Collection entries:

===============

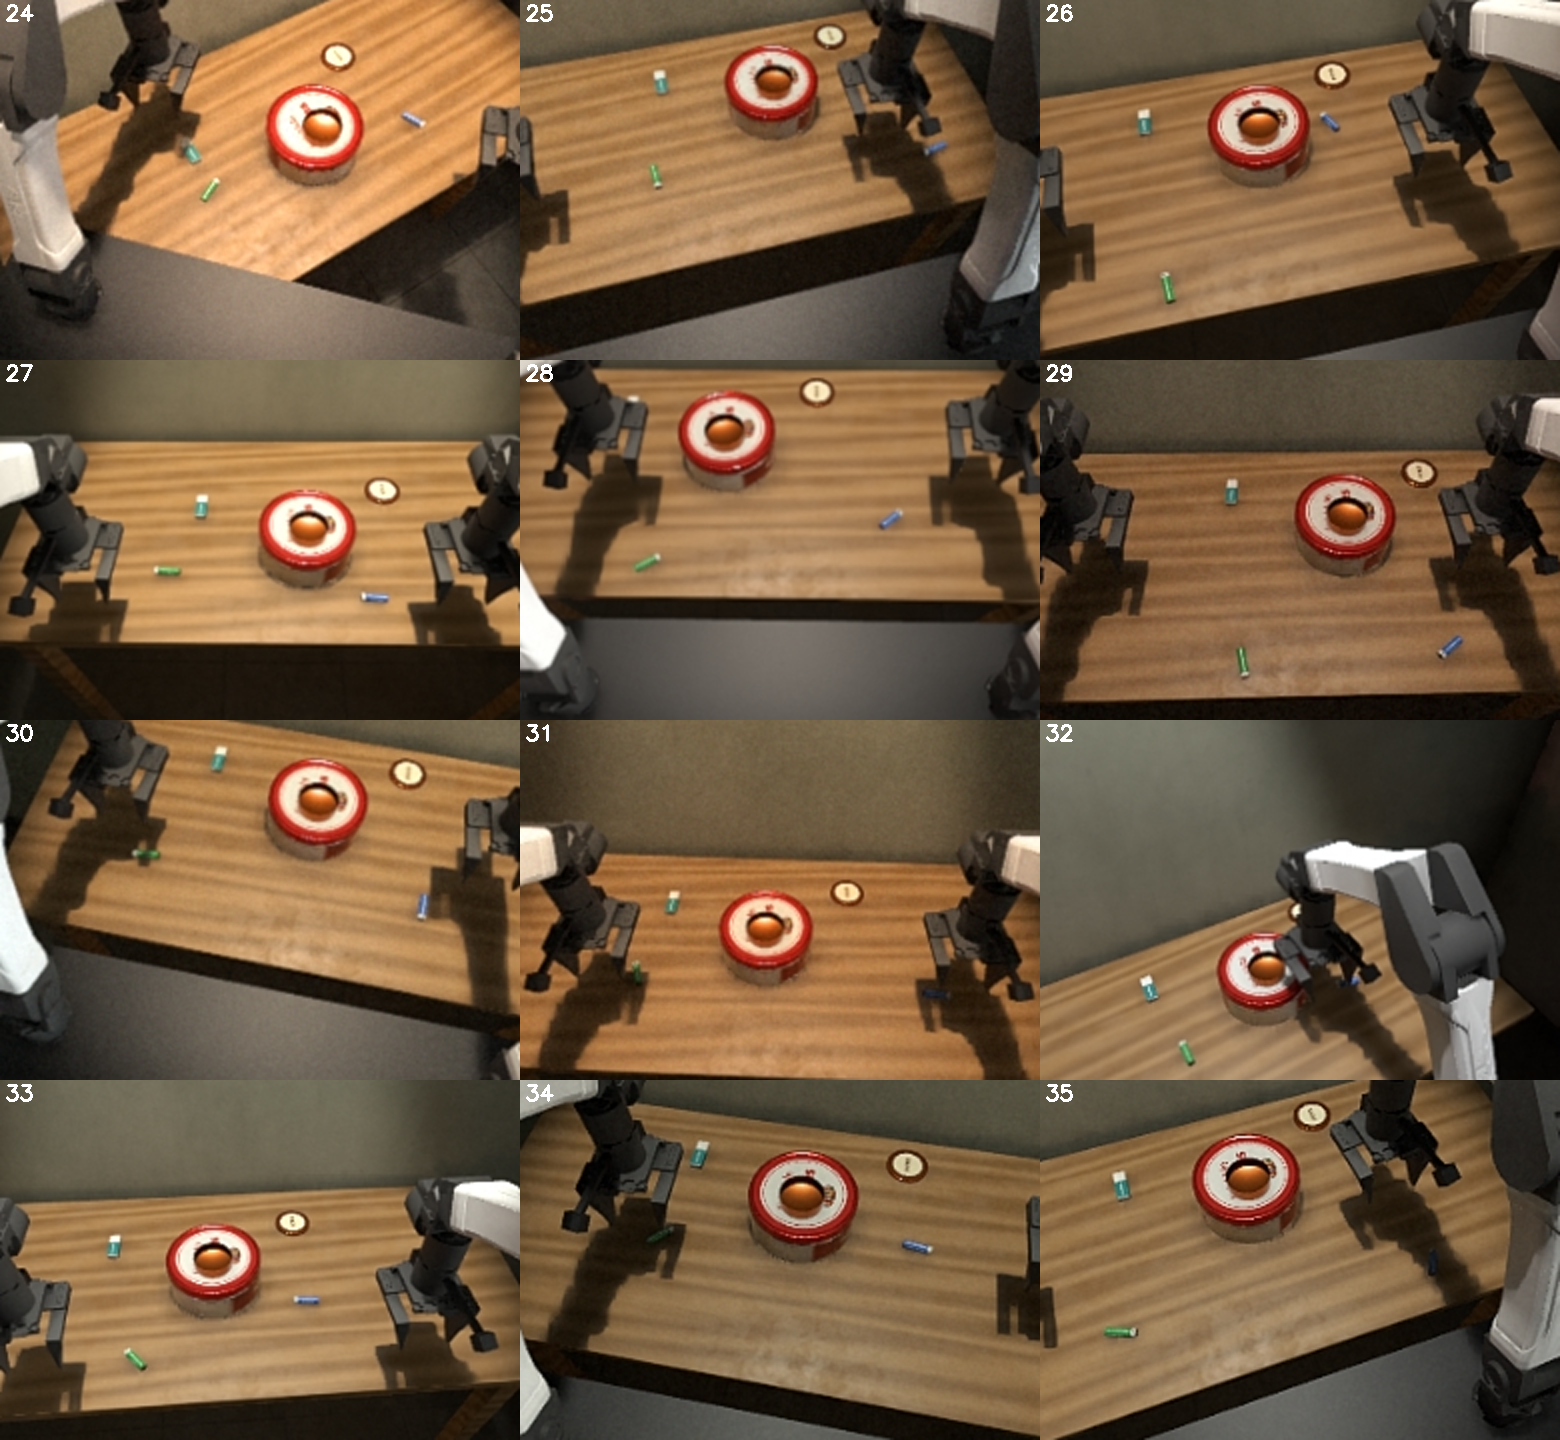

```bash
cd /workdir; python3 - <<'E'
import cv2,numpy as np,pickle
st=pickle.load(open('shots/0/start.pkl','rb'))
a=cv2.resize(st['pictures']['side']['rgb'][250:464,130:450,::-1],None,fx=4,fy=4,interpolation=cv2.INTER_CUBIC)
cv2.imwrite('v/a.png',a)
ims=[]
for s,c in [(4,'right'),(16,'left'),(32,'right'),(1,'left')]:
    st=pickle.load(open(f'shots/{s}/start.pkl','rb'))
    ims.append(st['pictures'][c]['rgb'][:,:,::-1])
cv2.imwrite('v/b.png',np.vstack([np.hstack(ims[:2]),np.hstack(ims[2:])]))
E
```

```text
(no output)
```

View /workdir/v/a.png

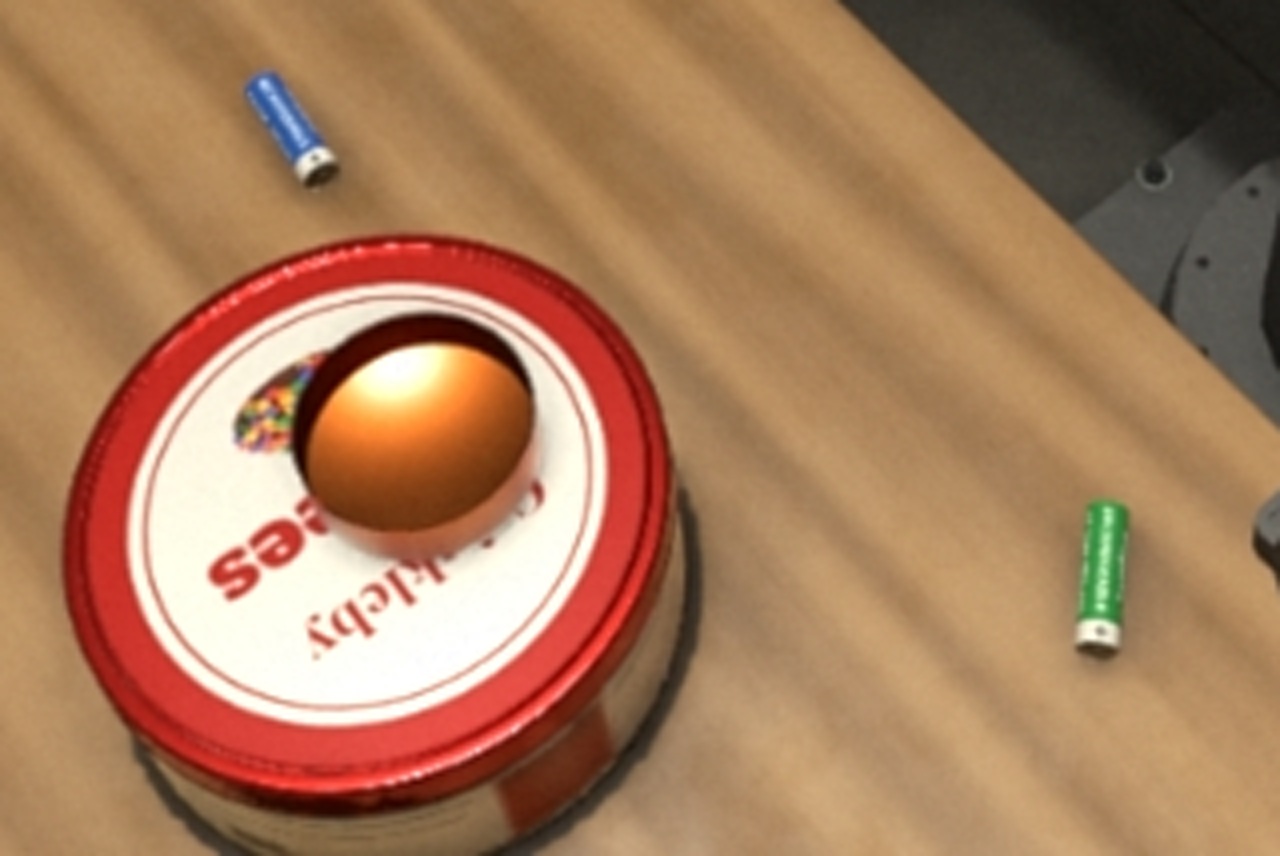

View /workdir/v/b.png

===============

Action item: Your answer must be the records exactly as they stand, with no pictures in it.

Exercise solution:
```bash
cd /workdir; python3 - <<'E'
import cv2,numpy as np,pickle
st=pickle.load(open('shots/0/start.pkl','rb'))
a=cv2.resize(st['pictures']['side']['rgb'][250:464,130:450,::-1],None,fx=4,fy=4,interpolation=cv2.INTER_CUBIC)
cv2.imwrite('v/a.png',a)
ims=[]
for s,c in [(4,'right'),(16,'left'),(32,'right'),(1,'left')]:
    st=pickle.load(open(f'shots/{s}/start.pkl','rb'))
    ims.append(st['pictures'][c]['rgb'][:,:,::-1])
cv2.imwrite('v/b.png',np.vstack([np.hstack(ims[:2]),np.hstack(ims[2:])]))
E
```

```text
(no output)
```

View /workdir/v/a.png


View /workdir/v/b.png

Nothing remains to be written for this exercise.